Pub Date: March 21st, 2005
ISBN: 0-312-32527-4
Publisher: Minotaur

A young black man’s education at Yale turns him into a ’60s radical.

Daniel Kirkland, polite, ambitious, and brilliant, landed a full scholarship to Yale, which he left without bothering to tell his mother. Grace Kirkland, a Chicago schoolteacher distressed over not hearing from him for six months, asks her friend p.i. Bill Grimshaw for help. Bill left his identity as Smokey Dalton back in Memphis when he hightailed it out of there with ten-year-old Jimmy, who witnessed the real murderer of Dr. King. He’s been edgy in Chicago, finding it gang-heavy and deadly (Stone Cribs, 2004, etc.), and is willing to look for Daniel.

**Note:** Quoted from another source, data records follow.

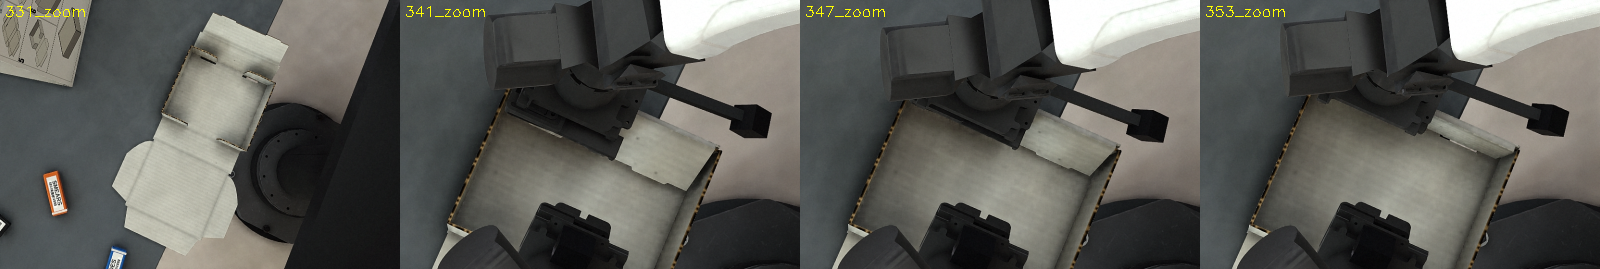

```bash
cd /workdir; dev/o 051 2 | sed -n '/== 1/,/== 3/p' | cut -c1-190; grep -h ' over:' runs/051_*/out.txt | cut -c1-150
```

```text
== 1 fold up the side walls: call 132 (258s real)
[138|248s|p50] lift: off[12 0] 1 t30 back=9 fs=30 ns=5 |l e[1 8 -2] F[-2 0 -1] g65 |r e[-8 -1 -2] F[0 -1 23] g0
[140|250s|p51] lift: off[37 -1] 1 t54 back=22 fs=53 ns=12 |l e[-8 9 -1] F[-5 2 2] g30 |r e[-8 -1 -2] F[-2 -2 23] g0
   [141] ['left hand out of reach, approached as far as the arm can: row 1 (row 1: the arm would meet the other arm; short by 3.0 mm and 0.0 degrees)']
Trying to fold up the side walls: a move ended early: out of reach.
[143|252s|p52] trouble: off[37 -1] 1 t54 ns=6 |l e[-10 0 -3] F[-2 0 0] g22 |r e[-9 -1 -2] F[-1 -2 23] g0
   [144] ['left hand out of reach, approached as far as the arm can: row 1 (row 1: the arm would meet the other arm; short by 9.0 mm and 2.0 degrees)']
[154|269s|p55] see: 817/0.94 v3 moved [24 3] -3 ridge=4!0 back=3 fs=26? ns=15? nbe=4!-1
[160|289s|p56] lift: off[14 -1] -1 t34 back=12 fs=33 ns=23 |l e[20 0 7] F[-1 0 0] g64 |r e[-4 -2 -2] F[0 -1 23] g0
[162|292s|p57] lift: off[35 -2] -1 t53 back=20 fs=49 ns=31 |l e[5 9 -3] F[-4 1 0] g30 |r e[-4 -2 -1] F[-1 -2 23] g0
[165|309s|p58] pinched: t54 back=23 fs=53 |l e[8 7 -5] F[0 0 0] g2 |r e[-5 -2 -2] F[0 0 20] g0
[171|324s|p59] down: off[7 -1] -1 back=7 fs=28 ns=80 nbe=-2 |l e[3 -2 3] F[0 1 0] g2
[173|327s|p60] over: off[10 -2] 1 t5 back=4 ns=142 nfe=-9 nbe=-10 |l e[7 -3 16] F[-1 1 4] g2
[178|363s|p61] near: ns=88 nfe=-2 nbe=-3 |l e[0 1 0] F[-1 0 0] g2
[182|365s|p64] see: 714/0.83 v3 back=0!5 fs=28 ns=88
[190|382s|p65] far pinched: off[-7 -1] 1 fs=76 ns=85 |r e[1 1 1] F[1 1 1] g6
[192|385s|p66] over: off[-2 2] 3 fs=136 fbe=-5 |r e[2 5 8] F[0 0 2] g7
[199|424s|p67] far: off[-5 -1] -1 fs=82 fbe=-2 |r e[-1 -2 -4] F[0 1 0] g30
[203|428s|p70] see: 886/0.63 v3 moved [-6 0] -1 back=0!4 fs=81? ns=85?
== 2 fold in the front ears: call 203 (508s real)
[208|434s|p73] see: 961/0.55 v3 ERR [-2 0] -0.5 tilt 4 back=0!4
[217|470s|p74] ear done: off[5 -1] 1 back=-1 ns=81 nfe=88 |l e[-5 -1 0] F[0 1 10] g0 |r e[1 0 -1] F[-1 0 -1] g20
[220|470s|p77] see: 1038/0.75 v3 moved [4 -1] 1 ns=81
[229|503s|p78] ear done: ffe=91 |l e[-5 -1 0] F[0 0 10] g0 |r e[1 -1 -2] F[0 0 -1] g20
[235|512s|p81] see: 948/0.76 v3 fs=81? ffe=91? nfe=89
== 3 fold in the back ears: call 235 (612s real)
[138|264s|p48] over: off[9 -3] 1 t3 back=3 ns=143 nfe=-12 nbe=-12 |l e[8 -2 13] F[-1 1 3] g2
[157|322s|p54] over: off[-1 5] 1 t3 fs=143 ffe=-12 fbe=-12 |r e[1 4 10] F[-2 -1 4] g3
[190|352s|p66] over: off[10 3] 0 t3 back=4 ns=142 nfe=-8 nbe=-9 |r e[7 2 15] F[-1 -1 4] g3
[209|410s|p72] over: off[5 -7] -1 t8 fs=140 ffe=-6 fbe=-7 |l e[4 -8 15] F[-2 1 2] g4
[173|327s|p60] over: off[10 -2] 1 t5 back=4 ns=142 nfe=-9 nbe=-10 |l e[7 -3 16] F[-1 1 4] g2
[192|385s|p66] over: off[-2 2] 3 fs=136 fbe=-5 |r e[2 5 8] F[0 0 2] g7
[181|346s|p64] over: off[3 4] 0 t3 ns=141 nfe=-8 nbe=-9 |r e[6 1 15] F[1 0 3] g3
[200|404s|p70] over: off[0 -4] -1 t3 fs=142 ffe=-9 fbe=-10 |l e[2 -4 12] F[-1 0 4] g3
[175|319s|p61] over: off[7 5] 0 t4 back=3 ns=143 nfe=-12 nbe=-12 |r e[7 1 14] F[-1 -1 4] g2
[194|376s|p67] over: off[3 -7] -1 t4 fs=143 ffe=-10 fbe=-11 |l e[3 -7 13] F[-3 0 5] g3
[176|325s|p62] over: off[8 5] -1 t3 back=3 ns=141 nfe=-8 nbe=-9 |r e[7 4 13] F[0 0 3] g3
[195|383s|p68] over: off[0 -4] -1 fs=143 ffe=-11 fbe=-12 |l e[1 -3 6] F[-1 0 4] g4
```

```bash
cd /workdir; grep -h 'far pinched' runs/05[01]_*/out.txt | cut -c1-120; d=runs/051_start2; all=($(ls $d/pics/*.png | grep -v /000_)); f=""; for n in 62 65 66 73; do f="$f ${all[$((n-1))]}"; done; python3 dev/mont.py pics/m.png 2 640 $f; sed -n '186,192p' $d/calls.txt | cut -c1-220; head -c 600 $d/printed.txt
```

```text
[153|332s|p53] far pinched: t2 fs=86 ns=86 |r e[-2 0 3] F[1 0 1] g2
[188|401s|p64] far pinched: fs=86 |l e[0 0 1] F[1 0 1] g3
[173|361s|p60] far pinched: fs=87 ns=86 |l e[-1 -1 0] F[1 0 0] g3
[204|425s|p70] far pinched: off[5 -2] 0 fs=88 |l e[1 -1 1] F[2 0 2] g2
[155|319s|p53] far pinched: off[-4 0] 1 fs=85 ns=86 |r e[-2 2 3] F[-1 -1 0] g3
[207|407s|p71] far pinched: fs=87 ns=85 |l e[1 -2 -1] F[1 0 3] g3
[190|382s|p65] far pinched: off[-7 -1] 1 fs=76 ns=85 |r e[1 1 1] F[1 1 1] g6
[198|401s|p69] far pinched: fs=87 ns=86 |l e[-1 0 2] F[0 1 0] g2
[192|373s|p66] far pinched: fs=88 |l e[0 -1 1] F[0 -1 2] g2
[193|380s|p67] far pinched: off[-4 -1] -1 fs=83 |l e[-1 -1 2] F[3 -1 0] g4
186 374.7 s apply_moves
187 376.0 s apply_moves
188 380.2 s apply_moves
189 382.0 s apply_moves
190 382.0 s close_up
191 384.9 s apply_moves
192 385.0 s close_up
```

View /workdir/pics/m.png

With Jimmy and Malcolm, a streetwise teenager helping with kid care, he starts the odyssey to New Haven, stopping at restaurants and motels that are “colored” friendly and avoiding trouble spots like rioting Philadelphia. At Yale, elitist administrators tut-tut that Daniel and Yale were simply not a good match: he was a troublemaker lobbying for black studies and higher black admissions, and he almost killed another student. But where is Daniel now? In response to being frozen out of Yale’s all-white, old-boy hierarchy, is he advocating violent overthrow of the social structure?

A ruthlessly unsentimental look at the ’60s that shows just how ugly and destructive racial assumptions were. Nelscott bears witness to black persecution the way Elie Wiesel bears witness to the Holocaust.